日本大百科全書(ニッポニカ) 「競技者基金」の意味・わかりやすい解説
競技者基金
きょうぎしゃききん
athlete fund
国際陸上競技連盟(現、ワールドアスレティックス〈世界陸連〉)が1982年に打ち出した制度で、賞金大会の誕生によりスポーツ選手の賞金や出場料を、その国の陸上競技連盟(陸連)が一時的に保管し、選手の強化にあてる基金。必要に応じて、そのつど口座から引き出され、残りは引退するときに選手に返還される。たとえばマラソンの瀬古利彦(せことしひこ)(1956― )がかつて各種の国際大会で得た賞金は、まとめて陸連が管理し、手数料や彼の所属する企業などへの支払いを除き、彼名義の口座に積み立てられていた。外国では選手が私的な理由で賞金を使ってしまう例もあるが、日本では比較的厳密に守られていた。陸上競技以外にも競泳、柔道など同様の制度がつくられ、各競技連盟内に競技者基金管理委員会などが置かれた。
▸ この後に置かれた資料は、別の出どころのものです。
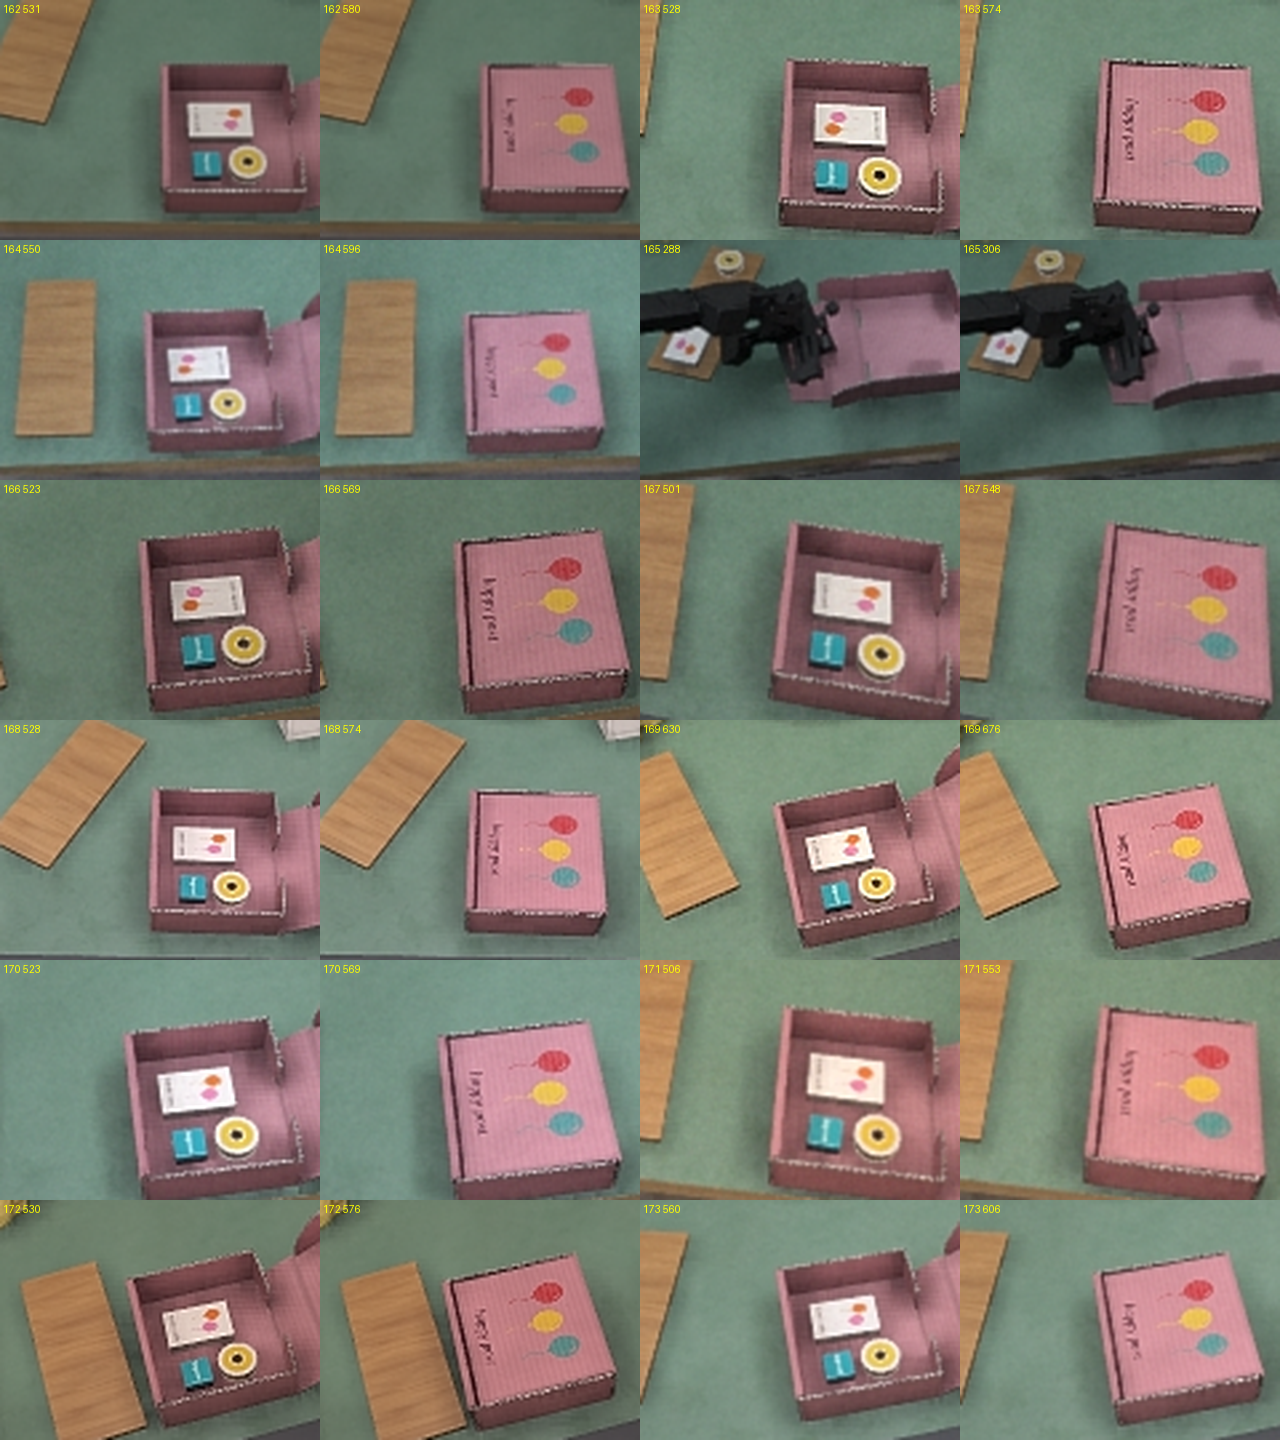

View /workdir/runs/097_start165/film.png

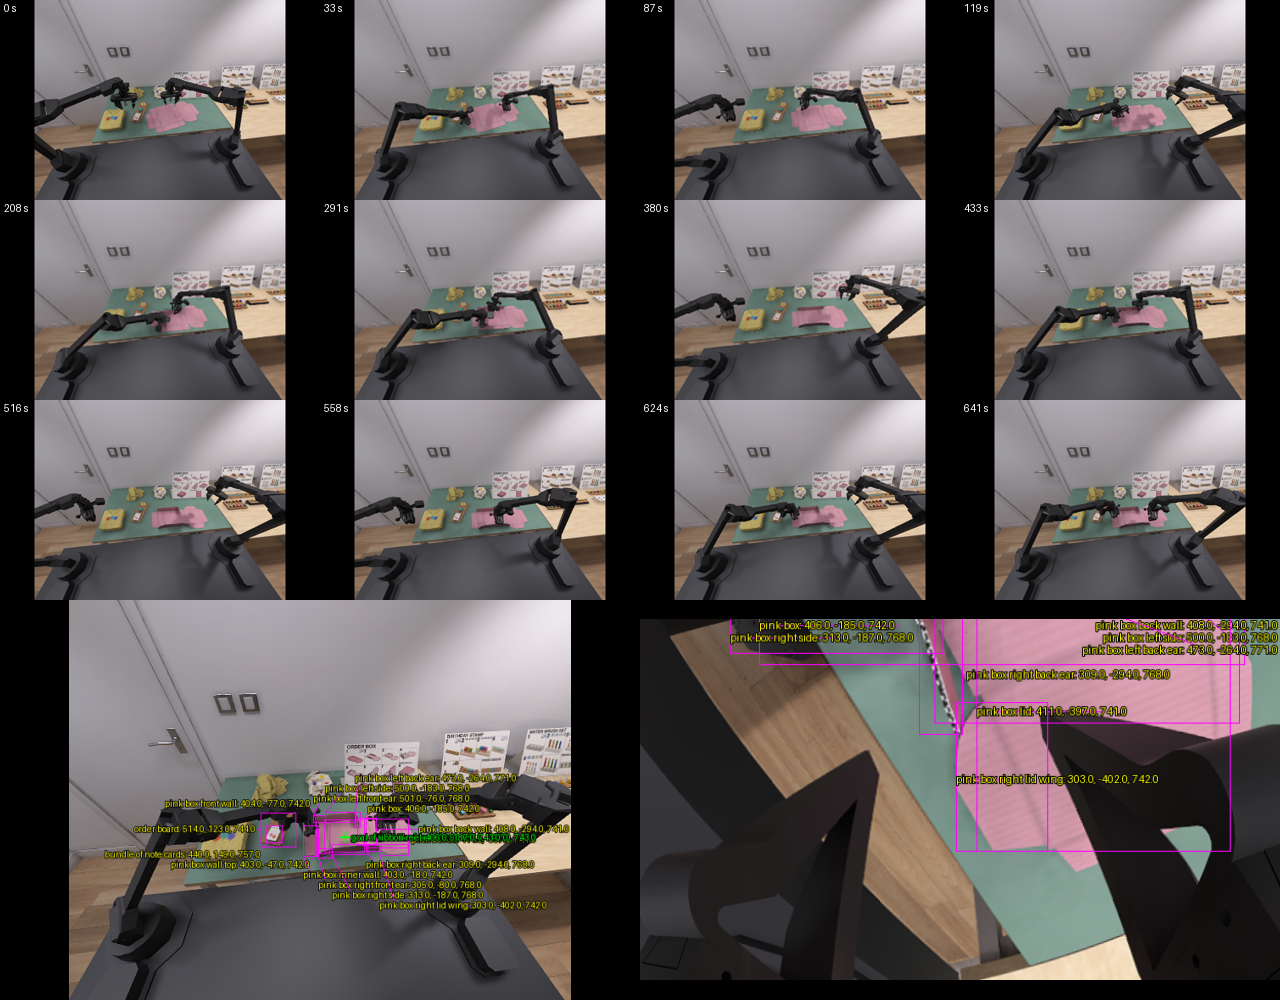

しかし、海外で選手のプロ化が進み、国際陸連は1993年に制度改正を行い、国内連盟が認めた選手に限っては直接、賞金などを受領できることにした。このため、日本陸上競技連盟(日本陸連)は直接受領できる金額を引き上げたが、女子マラソンの有森裕子(ありもりゆうこ)(1966― )が事実上のプロ宣言となるCM出演など自由な活動を求めたことから、1998年(平成10)に日本陸連は選手のCMやテレビ出演などを認め、1999年には日本オリンピック委員会(JOC)も容認。有森の場合は「タレント活動を本業とする競技者」のカテゴリーで登録されたが、2001年(平成13)の規定改正で高橋尚子(なおこ)が「タレント活動が可能な実業団選手」として事実上のプロ第1号に認定された。その後、競技者基金はしだいに形骸化し自然消滅の道をたどった。